Source: Ryot
Government grants in South Africa are keeping young women away from “sugar daddies,” who health officials say are major contributors to the spread of HIV.
A collaboration between Johannesburg’s University of the Witwatersrand and England’s Oxford University surveyed 3,500 teen girls over the course of three years. The study, published in the medical journal Lancet Health Global Health, found that those in homes receiving government child support were 63 percent less likely to date older men for money.
According to the Human Sciences Research Council, almost 25 percent of women in South Africa 15–49 years of age are HIV positive. Over 13 percent of men suffer from the treatable but incurable disease.

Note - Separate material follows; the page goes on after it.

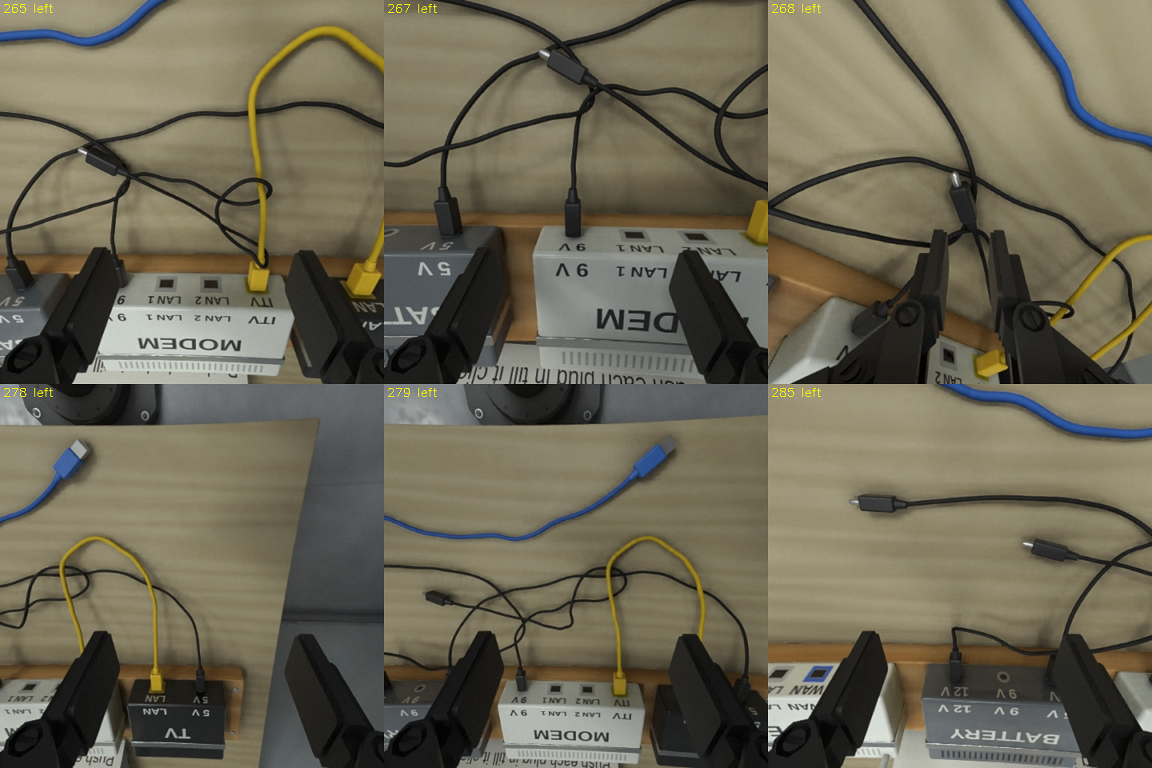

Young girls are up to three times more likely to become infected with HIV than boys. Most of them sleep with older men, not in exchange for Pretty Woman shopping sprees, but so they can afford food, shelter and school fees in a nation where too many people are poor and jobless, but public education ironically costs money.
“This study shows that as long as they are given enough money to survive, girls will choose not to have a sugar daddy,” said Lucie Cluver of the University of Oxford in a statement.
“Child support grants do not make teenagers more sensible when it comes to safer sex,” added the University of the Witwatersrand’s Mark Orkin. ”But what they can do is to provide enough financial security for girls that they do not have to choose their sexual partners through economic necessity.”
11 million children are currently receiving grants of $30 -$80 a month — a seemingly small price to pay to help prevent the spread of AIDS.